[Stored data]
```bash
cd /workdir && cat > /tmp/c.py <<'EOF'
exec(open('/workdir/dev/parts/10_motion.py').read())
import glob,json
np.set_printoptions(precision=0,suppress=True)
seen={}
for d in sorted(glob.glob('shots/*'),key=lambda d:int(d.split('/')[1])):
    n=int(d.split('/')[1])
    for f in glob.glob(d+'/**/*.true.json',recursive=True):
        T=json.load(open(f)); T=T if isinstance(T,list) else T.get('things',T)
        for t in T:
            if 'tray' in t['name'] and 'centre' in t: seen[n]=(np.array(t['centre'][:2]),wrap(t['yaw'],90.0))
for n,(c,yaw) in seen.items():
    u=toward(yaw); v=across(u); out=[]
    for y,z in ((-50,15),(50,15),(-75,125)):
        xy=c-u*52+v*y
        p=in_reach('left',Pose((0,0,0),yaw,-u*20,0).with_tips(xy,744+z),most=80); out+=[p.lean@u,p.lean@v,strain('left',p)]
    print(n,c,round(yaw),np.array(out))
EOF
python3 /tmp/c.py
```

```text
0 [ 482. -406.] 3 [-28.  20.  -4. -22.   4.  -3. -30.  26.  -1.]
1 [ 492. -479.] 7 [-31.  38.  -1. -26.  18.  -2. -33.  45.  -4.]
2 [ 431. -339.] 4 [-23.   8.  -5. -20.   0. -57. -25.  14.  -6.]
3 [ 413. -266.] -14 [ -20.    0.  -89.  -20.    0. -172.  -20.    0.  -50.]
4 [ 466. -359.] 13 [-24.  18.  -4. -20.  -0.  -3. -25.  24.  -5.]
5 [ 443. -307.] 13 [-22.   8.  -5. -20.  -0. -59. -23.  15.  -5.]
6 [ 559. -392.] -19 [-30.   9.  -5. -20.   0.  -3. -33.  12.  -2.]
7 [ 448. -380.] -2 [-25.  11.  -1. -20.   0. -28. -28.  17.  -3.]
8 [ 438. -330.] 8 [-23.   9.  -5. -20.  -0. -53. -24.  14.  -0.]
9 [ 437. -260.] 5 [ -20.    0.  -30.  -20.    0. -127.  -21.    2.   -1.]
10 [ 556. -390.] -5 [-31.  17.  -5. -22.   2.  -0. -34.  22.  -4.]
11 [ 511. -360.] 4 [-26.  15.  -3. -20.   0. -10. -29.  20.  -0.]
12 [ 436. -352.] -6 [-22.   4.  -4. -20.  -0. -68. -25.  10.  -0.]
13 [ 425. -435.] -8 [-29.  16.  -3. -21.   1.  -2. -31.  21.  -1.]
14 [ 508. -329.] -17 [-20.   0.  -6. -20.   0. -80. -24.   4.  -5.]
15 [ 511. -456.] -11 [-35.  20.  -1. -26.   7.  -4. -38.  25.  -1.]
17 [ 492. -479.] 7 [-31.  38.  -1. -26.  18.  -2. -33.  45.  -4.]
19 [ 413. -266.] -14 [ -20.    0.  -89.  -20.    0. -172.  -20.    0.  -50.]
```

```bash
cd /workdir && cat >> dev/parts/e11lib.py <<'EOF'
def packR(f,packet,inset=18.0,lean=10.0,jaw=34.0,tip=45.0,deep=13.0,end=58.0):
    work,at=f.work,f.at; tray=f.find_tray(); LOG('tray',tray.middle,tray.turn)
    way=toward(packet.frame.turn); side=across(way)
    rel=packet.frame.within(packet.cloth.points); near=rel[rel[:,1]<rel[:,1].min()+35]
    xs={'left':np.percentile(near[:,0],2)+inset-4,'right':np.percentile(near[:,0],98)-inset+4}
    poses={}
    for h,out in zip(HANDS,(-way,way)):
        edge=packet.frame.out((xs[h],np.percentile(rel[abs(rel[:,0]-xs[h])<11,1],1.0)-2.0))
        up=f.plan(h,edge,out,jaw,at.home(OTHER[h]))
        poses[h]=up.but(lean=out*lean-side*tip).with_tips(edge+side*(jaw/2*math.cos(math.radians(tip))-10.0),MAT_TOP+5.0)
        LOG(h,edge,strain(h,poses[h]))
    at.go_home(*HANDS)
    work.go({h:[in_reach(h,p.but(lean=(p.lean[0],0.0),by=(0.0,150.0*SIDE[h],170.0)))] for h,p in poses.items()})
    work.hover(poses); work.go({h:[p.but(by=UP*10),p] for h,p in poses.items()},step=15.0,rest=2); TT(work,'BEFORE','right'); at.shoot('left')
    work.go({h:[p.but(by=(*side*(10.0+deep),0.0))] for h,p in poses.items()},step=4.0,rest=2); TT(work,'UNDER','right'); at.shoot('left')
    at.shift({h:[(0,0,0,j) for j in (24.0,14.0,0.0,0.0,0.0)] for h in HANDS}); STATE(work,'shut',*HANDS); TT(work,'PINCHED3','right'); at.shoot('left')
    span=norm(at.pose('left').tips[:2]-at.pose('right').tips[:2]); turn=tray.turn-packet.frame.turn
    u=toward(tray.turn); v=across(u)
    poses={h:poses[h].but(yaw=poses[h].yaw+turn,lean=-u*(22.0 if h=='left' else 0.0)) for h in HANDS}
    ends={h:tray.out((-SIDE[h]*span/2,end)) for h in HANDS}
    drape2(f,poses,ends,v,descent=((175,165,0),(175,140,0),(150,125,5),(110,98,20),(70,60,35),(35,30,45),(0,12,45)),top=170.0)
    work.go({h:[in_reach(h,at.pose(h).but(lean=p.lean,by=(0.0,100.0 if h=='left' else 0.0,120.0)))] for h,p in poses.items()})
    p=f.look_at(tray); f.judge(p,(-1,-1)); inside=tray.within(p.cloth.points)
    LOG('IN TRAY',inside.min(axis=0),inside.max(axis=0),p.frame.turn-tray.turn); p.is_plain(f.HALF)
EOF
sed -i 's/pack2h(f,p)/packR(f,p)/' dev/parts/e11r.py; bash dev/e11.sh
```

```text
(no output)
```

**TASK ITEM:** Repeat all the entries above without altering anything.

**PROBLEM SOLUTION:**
```bash
cd /workdir && cat > /tmp/c.py <<'EOF'
exec(open('/workdir/dev/parts/10_motion.py').read())
import glob,json
np.set_printoptions(precision=0,suppress=True)
seen={}
for d in sorted(glob.glob('shots/*'),key=lambda d:int(d.split('/')[1])):
    n=int(d.split('/')[1])
    for f in glob.glob(d+'/**/*.true.json',recursive=True):
        T=json.load(open(f)); T=T if isinstance(T,list) else T.get('things',T)
        for t in T:
            if 'tray' in t['name'] and 'centre' in t: seen[n]=(np.array(t['centre'][:2]),wrap(t['yaw'],90.0))
for n,(c,yaw) in seen.items():
    u=toward(yaw); v=across(u); out=[]
    for y,z in ((-50,15),(50,15),(-75,125)):
        xy=c-u*52+v*y
        p=in_reach('left',Pose((0,0,0),yaw,-u*20,0).with_tips(xy,744+z),most=80); out+=[p.lean@u,p.lean@v,strain('left',p)]
    print(n,c,round(yaw),np.array(out))
EOF
python3 /tmp/c.py
```

```text
0 [ 482. -406.] 3 [-28.  20.  -4. -22.   4.  -3. -30.  26.  -1.]
1 [ 492. -479.] 7 [-31.  38.  -1. -26.  18.  -2. -33.  45.  -4.]
2 [ 431. -339.] 4 [-23.   8.  -5. -20.   0. -57. -25.  14.  -6.]
3 [ 413. -266.] -14 [ -20.    0.  -89.  -20.    0. -172.  -20.    0.  -50.]
4 [ 466. -359.] 13 [-24.  18.  -4. -20.  -0.  -3. -25.  24.  -5.]
5 [ 443. -307.] 13 [-22.   8.  -5. -20.  -0. -59. -23.  15.  -5.]
6 [ 559. -392.] -19 [-30.   9.  -5. -20.   0.  -3. -33.  12.  -2.]
7 [ 448. -380.] -2 [-25.  11.  -1. -20.   0. -28. -28.  17.  -3.]
8 [ 438. -330.] 8 [-23.   9.  -5. -20.  -0. -53. -24.  14.  -0.]
9 [ 437. -260.] 5 [ -20.    0.  -30.  -20.    0. -127.  -21.    2.   -1.]
10 [ 556. -390.] -5 [-31.  17.  -5. -22.   2.  -0. -34.  22.  -4.]
11 [ 511. -360.] 4 [-26.  15.  -3. -20.   0. -10. -29.  20.  -0.]
12 [ 436. -352.] -6 [-22.   4.  -4. -20.  -0. -68. -25.  10.  -0.]
13 [ 425. -435.] -8 [-29.  16.  -3. -21.   1.  -2. -31.  21.  -1.]
14 [ 508. -329.] -17 [-20.   0.  -6. -20.   0. -80. -24.   4.  -5.]
15 [ 511. -456.] -11 [-35.  20.  -1. -26.   7.  -4. -38.  25.  -1.]
17 [ 492. -479.] 7 [-31.  38.  -1. -26.  18.  -2. -33.  45.  -4.]
19 [ 413. -266.] -14 [ -20.    0.  -89.  -20.    0. -172.  -20.    0.  -50.]
```

```bash
cd /workdir && cat >> dev/parts/e11lib.py <<'EOF'
def packR(f,packet,inset=18.0,lean=10.0,jaw=34.0,tip=45.0,deep=13.0,end=58.0):
    work,at=f.work,f.at; tray=f.find_tray(); LOG('tray',tray.middle,tray.turn)
    way=toward(packet.frame.turn); side=across(way)
    rel=packet.frame.within(packet.cloth.points); near=rel[rel[:,1]<rel[:,1].min()+35]
    xs={'left':np.percentile(near[:,0],2)+inset-4,'right':np.percentile(near[:,0],98)-inset+4}
    poses={}
    for h,out in zip(HANDS,(-way,way)):
        edge=packet.frame.out((xs[h],np.percentile(rel[abs(rel[:,0]-xs[h])<11,1],1.0)-2.0))
        up=f.plan(h,edge,out,jaw,at.home(OTHER[h]))
        poses[h]=up.but(lean=out*lean-side*tip).with_tips(edge+side*(jaw/2*math.cos(math.radians(tip))-10.0),MAT_TOP+5.0)
        LOG(h,edge,strain(h,poses[h]))
    at.go_home(*HANDS)
    work.go({h:[in_reach(h,p.but(lean=(p.lean[0],0.0),by=(0.0,150.0*SIDE[h],170.0)))] for h,p in poses.items()})
    work.hover(poses); work.go({h:[p.but(by=UP*10),p] for h,p in poses.items()},step=15.0,rest=2); TT(work,'BEFORE','right'); at.shoot('left')
    work.go({h:[p.but(by=(*side*(10.0+deep),0.0))] for h,p in poses.items()},step=4.0,rest=2); TT(work,'UNDER','right'); at.shoot('left')
    at.shift({h:[(0,0,0,j) for j in (24.0,14.0,0.0,0.0,0.0)] for h in HANDS}); STATE(work,'shut',*HANDS); TT(work,'PINCHED3','right'); at.shoot('left')
    span=norm(at.pose('left').tips[:2]-at.pose('right').tips[:2]); turn=tray.turn-packet.frame.turn
    u=toward(tray.turn); v=across(u)
    poses={h:poses[h].but(yaw=poses[h].yaw+turn,lean=-u*(22.0 if h=='left' else 0.0)) for h in HANDS}
    ends={h:tray.out((-SIDE[h]*span/2,end)) for h in HANDS}
    drape2(f,poses,ends,v,descent=((175,165,0),(175,140,0),(150,125,5),(110,98,20),(70,60,35),(35,30,45),(0,12,45)),top=170.0)
    work.go({h:[in_reach(h,at.pose(h).but(lean=p.lean,by=(0.0,100.0 if h=='left' else 0.0,120.0)))] for h,p in poses.items()})
    p=f.look_at(tray); f.judge(p,(-1,-1)); inside=tray.within(p.cloth.points)
    LOG('IN TRAY',inside.min(axis=0),inside.max(axis=0),p.frame.turn-tray.turn); p.is_plain(f.HALF)
EOF
sed -i 's/pack2h(f,p)/packR(f,p)/' dev/parts/e11r.py; bash dev/e11.sh
```

```text
(no output)
```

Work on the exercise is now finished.